What is an example of growth investing? ›

What are the examples of growth investing? Growth investing includes high volatility stocks providing high returns, such as penny stocks, futures and options, foreign currency and real estate, etc.

Are growth stocks a good investment? ›

Growth stocks are stocks of companies whose revenue is growing faster than average. Growth stocks typically don't pay dividends, reinvesting profits into their growth instead.

What is the difference between growth investing and value investing? ›

Where growth investing seeks out companies that are growing their revenue, profits or cash flow at a faster-than-average pace, value investing targets older companies priced below their intrinsic value. GARP investors also use intrinsic value to find growth companies that are attractively priced.
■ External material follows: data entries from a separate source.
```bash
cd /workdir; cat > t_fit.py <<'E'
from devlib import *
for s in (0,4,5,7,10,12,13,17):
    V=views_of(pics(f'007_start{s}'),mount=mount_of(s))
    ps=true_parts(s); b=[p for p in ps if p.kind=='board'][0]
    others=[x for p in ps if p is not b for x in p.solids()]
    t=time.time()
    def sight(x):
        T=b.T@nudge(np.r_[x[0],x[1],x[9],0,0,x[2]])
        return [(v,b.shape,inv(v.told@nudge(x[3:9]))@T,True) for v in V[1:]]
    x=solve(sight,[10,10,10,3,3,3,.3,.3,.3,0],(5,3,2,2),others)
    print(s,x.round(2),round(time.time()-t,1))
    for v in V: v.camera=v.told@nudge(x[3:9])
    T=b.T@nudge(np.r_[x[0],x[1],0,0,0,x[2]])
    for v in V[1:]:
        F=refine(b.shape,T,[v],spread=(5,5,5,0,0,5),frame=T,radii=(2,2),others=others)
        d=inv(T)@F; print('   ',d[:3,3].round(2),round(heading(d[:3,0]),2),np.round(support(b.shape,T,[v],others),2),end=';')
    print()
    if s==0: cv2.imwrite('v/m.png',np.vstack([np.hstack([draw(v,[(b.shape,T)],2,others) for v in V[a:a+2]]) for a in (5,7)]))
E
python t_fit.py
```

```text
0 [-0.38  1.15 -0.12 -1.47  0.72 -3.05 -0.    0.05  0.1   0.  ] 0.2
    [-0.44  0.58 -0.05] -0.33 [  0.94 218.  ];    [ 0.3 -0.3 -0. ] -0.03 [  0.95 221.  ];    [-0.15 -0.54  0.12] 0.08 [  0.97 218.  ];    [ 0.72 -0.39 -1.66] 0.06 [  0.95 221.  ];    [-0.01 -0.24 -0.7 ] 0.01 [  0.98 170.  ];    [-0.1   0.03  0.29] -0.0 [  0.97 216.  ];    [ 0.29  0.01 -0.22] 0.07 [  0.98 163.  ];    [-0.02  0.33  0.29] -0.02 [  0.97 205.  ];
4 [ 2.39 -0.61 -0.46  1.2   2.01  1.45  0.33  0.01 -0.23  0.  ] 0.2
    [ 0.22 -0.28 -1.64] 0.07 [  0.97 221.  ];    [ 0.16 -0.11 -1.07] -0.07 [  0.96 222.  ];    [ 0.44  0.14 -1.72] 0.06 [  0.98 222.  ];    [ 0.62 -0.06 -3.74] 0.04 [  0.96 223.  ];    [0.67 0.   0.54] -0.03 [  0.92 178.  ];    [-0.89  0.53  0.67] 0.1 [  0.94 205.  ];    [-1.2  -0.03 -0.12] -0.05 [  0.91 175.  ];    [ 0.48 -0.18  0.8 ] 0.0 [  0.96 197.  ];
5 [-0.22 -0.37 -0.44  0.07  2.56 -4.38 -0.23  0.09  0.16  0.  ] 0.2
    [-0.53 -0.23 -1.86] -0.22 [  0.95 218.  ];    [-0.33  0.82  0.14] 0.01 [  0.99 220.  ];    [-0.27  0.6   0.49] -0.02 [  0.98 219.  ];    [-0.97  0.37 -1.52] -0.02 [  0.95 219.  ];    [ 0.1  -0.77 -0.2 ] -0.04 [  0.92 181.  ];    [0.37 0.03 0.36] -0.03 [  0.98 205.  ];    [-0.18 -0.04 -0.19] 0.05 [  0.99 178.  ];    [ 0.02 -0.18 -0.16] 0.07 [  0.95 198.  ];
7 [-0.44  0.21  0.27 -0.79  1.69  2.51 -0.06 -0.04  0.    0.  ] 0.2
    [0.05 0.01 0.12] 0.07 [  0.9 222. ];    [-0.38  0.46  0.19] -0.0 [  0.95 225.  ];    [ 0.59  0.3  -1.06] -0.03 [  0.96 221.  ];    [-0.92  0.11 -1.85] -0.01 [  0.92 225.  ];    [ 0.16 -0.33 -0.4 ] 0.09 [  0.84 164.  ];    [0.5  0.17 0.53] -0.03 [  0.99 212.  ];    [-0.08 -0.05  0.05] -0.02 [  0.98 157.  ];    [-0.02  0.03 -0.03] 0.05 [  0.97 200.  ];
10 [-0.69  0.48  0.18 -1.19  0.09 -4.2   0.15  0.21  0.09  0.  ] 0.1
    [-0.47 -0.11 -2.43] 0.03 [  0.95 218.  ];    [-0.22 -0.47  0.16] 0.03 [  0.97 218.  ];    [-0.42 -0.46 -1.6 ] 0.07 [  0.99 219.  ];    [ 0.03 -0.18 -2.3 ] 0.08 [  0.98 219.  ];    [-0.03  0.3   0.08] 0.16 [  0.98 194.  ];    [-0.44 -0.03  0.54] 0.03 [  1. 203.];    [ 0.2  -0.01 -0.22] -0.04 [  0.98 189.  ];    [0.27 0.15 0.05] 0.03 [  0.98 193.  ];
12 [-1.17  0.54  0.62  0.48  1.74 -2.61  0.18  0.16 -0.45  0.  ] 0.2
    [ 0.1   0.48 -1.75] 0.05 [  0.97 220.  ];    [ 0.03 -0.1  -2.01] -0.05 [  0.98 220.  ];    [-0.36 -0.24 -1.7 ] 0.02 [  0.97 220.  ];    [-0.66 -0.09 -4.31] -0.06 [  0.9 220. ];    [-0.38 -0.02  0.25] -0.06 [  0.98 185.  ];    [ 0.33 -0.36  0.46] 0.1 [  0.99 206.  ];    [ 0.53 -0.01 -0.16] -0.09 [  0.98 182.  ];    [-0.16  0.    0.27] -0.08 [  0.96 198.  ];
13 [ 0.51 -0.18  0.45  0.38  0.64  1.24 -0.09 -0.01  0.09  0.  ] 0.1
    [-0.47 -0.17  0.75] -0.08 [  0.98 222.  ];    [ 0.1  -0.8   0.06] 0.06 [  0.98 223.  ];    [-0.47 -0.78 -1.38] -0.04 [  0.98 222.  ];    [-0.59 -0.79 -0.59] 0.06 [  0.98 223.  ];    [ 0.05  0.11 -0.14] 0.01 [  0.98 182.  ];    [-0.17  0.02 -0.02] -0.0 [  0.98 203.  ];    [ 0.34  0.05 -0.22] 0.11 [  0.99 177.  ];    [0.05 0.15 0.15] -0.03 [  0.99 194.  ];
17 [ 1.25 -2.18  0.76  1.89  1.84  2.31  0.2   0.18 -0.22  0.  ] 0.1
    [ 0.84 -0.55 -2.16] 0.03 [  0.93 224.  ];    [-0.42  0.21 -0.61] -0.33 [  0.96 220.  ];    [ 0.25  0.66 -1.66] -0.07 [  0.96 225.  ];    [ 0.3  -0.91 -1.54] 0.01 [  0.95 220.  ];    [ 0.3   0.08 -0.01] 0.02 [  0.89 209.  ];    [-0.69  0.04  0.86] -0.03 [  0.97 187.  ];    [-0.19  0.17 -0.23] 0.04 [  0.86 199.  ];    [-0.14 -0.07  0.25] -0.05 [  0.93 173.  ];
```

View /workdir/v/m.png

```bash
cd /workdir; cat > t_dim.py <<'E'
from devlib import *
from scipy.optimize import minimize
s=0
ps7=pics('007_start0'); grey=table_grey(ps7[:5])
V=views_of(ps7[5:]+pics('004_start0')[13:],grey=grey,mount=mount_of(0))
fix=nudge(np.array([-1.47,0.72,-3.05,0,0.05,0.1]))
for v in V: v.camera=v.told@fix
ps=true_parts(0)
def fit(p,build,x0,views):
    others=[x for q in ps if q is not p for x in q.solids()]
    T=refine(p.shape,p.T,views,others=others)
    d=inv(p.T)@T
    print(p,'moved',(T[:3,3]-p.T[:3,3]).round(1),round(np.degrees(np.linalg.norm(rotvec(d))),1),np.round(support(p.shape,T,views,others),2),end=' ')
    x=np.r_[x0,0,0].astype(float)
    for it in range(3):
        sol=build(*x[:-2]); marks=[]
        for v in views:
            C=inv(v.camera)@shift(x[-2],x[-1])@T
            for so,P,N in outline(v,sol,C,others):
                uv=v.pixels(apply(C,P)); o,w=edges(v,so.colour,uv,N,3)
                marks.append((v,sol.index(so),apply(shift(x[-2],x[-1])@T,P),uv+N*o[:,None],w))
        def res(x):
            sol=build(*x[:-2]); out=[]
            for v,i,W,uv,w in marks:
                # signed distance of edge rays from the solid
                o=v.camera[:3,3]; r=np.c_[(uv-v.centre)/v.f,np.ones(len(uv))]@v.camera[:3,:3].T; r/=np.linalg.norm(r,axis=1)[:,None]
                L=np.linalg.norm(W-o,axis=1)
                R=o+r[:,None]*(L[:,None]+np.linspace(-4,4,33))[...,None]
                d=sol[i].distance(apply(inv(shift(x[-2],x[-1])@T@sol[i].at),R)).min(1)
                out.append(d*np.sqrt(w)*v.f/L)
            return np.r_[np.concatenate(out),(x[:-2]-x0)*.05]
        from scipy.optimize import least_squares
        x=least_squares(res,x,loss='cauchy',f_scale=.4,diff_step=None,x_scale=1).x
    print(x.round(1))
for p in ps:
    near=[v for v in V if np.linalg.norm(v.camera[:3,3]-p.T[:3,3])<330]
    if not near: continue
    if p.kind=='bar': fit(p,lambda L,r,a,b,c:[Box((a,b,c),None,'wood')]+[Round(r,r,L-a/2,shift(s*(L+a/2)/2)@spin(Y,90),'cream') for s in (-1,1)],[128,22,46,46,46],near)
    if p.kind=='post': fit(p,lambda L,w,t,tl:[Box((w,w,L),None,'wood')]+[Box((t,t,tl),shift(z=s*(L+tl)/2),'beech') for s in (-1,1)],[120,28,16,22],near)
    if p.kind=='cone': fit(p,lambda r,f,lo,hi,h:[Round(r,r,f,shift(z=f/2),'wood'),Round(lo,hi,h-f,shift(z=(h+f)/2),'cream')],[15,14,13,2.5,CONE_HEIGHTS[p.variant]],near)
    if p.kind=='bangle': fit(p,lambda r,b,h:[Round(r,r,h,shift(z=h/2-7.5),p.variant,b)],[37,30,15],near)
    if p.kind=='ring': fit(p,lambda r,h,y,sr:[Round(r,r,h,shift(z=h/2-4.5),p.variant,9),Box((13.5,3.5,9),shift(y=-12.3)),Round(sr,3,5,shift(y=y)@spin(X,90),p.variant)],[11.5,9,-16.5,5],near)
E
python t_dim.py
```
When should I invest in growth stocks? ›

Growth stocks, in general, have the potential to perform better when interest rates are falling and company earnings are rising. However, they may also be the first to be punished when the economy is cooling.

What are the 5 golden rules of investing? ›

The golden rules of investing
  • If you can't afford to invest yet, don't. It's true that starting to invest early can give your investments more time to grow over the long term. ...
  • Set your investment expectations. ...
  • Understand your investment. ...
  • Diversify. ...
  • Take a long-term view. ...
  • Keep on top of your investments.

What is a growth strategy? ›

A growth strategy is a detailed outline that lists the actions businesses plan to take to expand operations, increase revenue and boost market reach. With a growth strategy, an organization evaluates its financial, market and industry positions to establish clear objectives that help the business develop over time.

What do growth investors tend to do as compared to value investors? ›

Value investing involves buying stocks that appear undervalued based on financial metrics like dividend yield and P/E ratios. These stocks typically belong to mature companies. Growth investing targets companies with strong potential for future growth, often reinvesting profits for expansion.

Do value funds outperform growth funds? ›

Value premiums have often shown up quickly and in large magnitudes. For example, in years when value outperformed growth, the average premium was nearly 15%. On average, value stocks have outperformed growth stocks by 4.4% annually in the US since 1927, as Exhibit 1 shows.

Will growth or value outperform in 2024? ›

We expect lackluster global earnings growth with downside for equities from current levels.” Against this backdrop, value stocks have a strong chance of outperforming their growth counterparts in 2024.

Is value or growth investing riskier? ›

Growth companies offer higher upside potential and therefore are inherently riskier. There's no guarantee a company's investments in growth will successfully lead to profit.